Following is a list of common herbs that are known to be toxic to some (or all) pets. Borage (Borage officinalis) is toxic to dogs, cats and horses. Borage tannins and mucilage can cause vomiting, diarrhoea and dermatitis. Caraway (Carum carvi) is toxic to dogs, cats and horses. Caraway oils, carvone and limonene can cause gastrointestinal upset. Eucalyptus species are toxic to dogs, cats and horses. Eucalyptus oils (eucalyptol) can cause digestive upset, hypersalivation, weakness and depression. Hops (Humulus lupulus) are toxic to dogs. Hops may cause an elevated temperature, seizures or death. Lovage (Levisticum officinale) is toxic to dogs, cats and horses. Lovage has volatile oils, including phthalide lactones, and it’s a diuretic. Marijuana (Cannabis sativa/indica) is toxic to dogs, cats and horses. Marijuana contains THC (tetrahydrocannabinol), which may result in listlessness, excitation, digestive upset, low blood pressure, low temperature, seizures, or coma.
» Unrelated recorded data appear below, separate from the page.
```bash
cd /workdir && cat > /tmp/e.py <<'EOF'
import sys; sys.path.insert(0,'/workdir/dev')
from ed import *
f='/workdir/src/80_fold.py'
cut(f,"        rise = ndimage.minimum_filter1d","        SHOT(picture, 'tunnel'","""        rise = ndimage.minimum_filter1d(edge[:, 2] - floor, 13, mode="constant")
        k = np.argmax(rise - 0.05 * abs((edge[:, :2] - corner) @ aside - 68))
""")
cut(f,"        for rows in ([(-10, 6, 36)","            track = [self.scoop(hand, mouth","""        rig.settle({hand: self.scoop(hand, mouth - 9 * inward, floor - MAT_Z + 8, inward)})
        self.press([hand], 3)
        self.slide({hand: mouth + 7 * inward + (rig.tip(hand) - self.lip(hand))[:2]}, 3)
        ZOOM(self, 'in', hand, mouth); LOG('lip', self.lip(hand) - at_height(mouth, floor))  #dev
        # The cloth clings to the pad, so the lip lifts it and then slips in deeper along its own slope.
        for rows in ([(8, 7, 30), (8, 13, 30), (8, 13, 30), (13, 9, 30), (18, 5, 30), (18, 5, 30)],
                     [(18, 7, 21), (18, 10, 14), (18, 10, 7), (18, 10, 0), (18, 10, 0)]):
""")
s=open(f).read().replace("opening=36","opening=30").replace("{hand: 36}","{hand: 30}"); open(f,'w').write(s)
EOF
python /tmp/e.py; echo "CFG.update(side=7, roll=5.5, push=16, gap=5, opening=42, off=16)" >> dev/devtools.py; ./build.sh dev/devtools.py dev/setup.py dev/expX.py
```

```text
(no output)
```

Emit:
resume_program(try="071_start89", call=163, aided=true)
Marjoram (Origanum majorana) is toxic to dogs and cats. Marjoram can irritate the gastrointestinal system, resulting in vomiting and diarrhoea. Mint (Mentha sp.) is toxic to dogs, cats and horses. Mint’s essential oils may cause digestive issues if large amounts are ingested. Sorrel (Rumex scutatus) is toxic to dogs, cats and horses. Sorrel contains soluble oxalates. In small amounts, it can cause gastrointestinal upset. Regularly consuming high amounts may cause serious organ damage. Tarragon (Artemisia dracunculus) Tarragon oils are considered toxic to dogs, cats and horses. Ingesting the herb may result in mild digestive upset. Yucca spp. is toxic to dogs, cats and horses. Yucca’s saponins may cause digestive upset in dogs and cats. Yucca may cause dermatitis or liver disease in horses. Oregano might be tasty for humans, but it can cause stomach upset and low blood sugar in canines. Too much salt in a dog's diet can cause a potentially deadly condition called hypernatremia.

Thus, to sum up, some herbs and spices can be consumed safely by your pet, while some can cause digestive upset in dogs, whereas others are downright toxic to canines.